ב 23 מרץ 2026 4:56 am - שעון ירושלים

Power, Profit, and the Kushner Question: When Public Service Blurs Into Private Gain

By: Said Arikat


March 23, 2026


News Analysis


Washington, D.C- In Washington, conflicts of interest are often debated in the abstract—until a case emerges so stark that it collapses the distinction between public service and private enrichment. The latest scrutiny surrounding Jared Kushner does exactly that, forcing a reckoning not only with one individual’s conduct but with the standards the U.S. government is willing to tolerate.


Two senior Democratic lawmakers, Congressman Robert Garcia (CA) and Senator Ron Wyden (OR), have formally demanded answers from the White House regarding Kushner’s reported efforts to raise billions of dollars from Middle Eastern governments for his private equity firm, Affinity Partners. Their concern is not merely procedural—it is foundational: whether American foreign policy is being conducted alongside, or potentially entangled with, personal financial ambitions.


This is not a theoretical fear. It is grounded in credible reporting and in a pattern of behavior that raises unavoidable questions about incentives and accountability. According to recent disclosures, Kushner has sought upwards of $5 billion in investment capital from foreign governments—governments with a direct stake in U.S. policy decisions—while simultaneously acting as a key informal envoy in the same region. Even if no laws are technically broken, the ethical fault lines are glaring and difficult to dismiss.

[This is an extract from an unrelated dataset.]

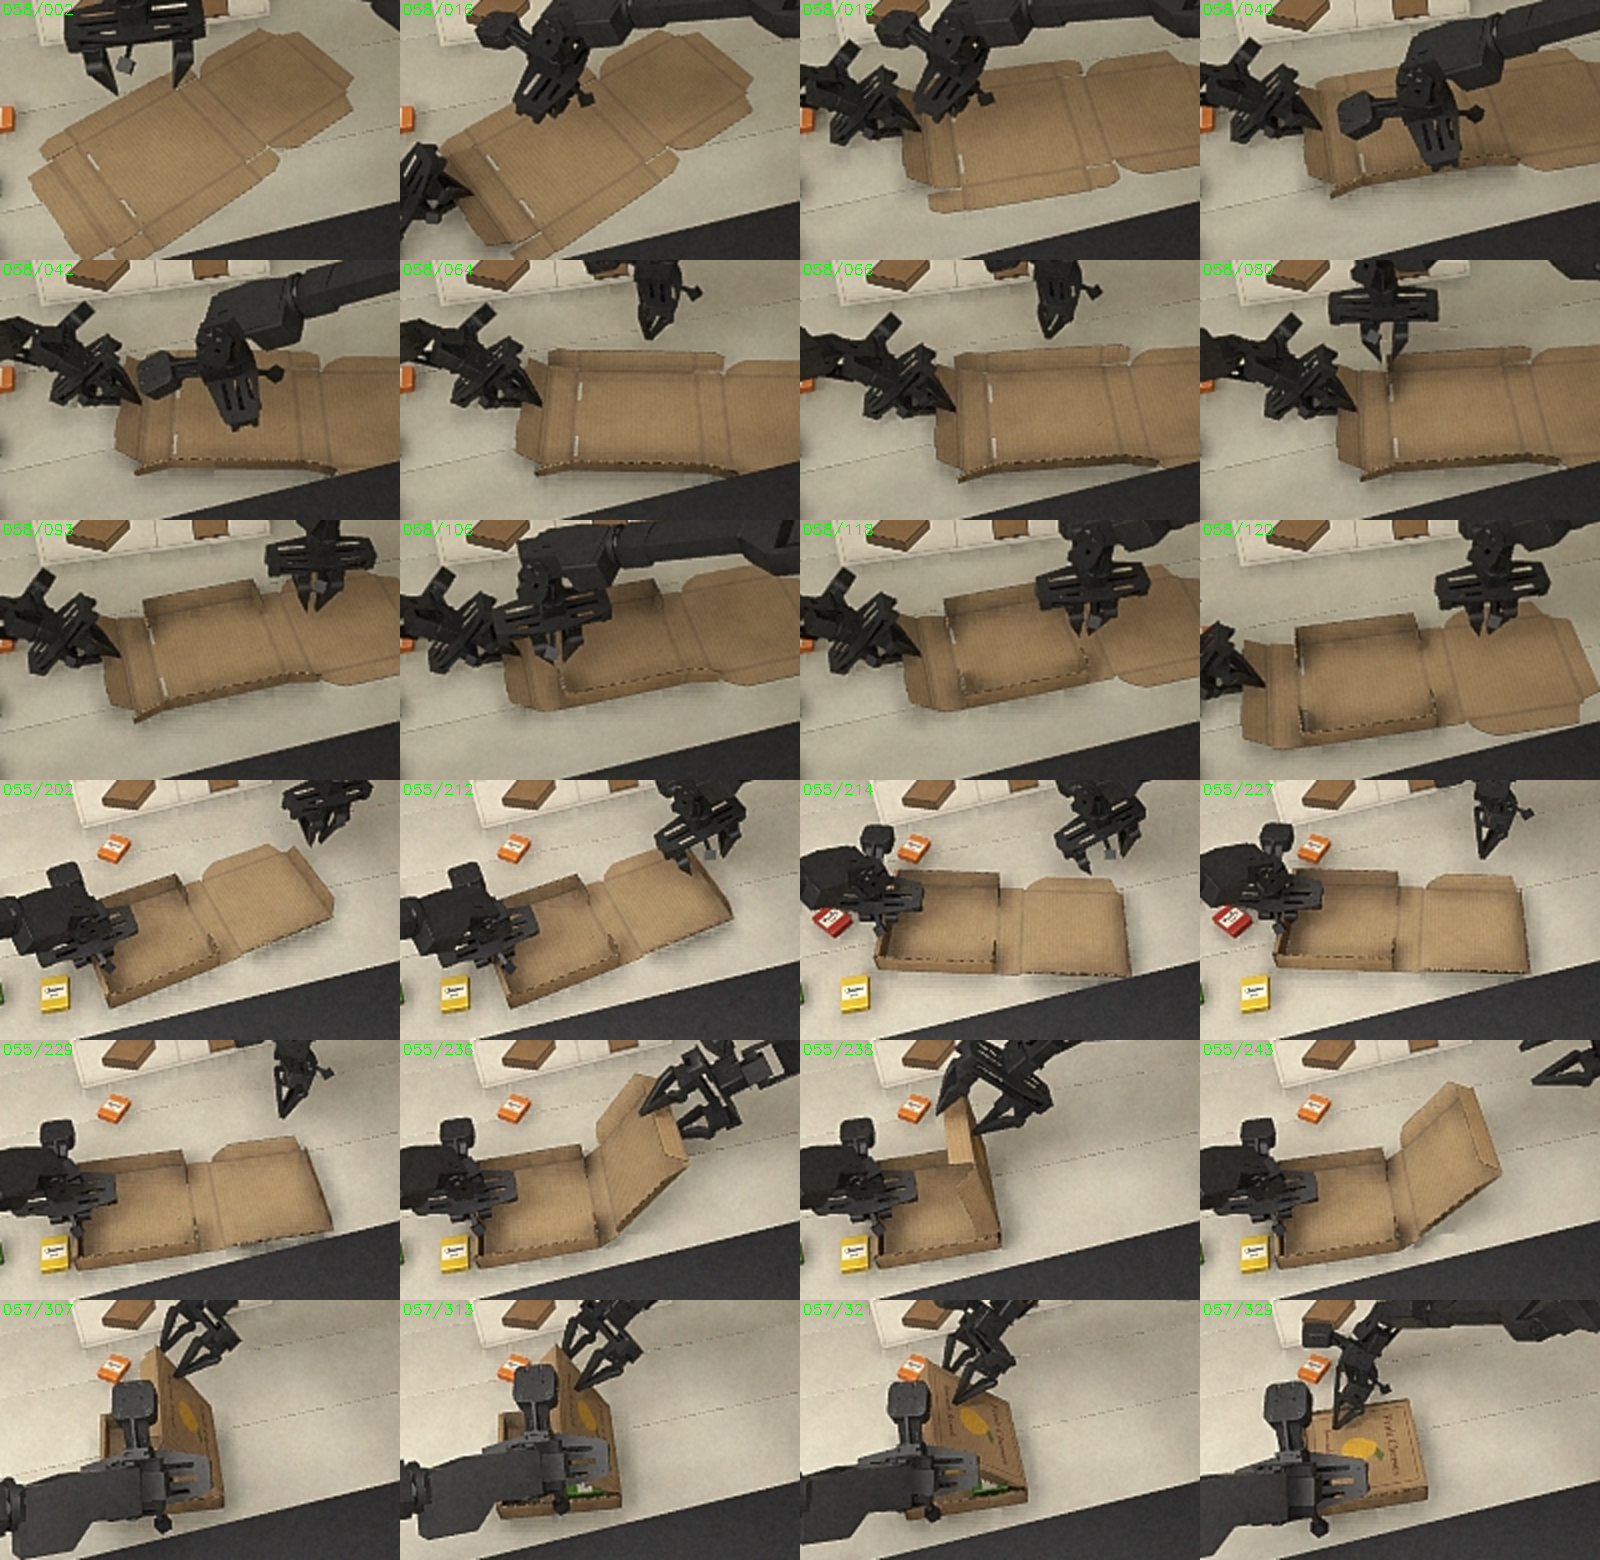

The White House response has been predictable. Officials insist that Kushner acts “in the best interests of the American public,” dismissing criticism as partisan noise recycled from earlier political battles. But this defense sidesteps the core issue: not whether Kushner believes he is acting appropriately, but whether the system allows for such entanglements in the first place—and what risks they pose to governance.


At the heart of the matter lies a dangerous ambiguity. Kushner holds no formal government title, yet he reportedly plays a central role in sensitive diplomatic efforts—from hostage negotiations in Gaza to backchannel discussions with Iranian officials before the onset of war. This dual status—private financier and public negotiator—creates a gray zone ripe for conflicts of interest, whether intentional or structural.


Even the assurances from Affinity Partners that it will not accept new funding while Kushner is “volunteering” for the government fail to resolve the underlying concern. Influence does not operate on a pause button. Relationships cultivated during moments of diplomatic leverage can easily translate into financial opportunities later. The question is not only what money is being raised now, but what expectations are being quietly established for the future.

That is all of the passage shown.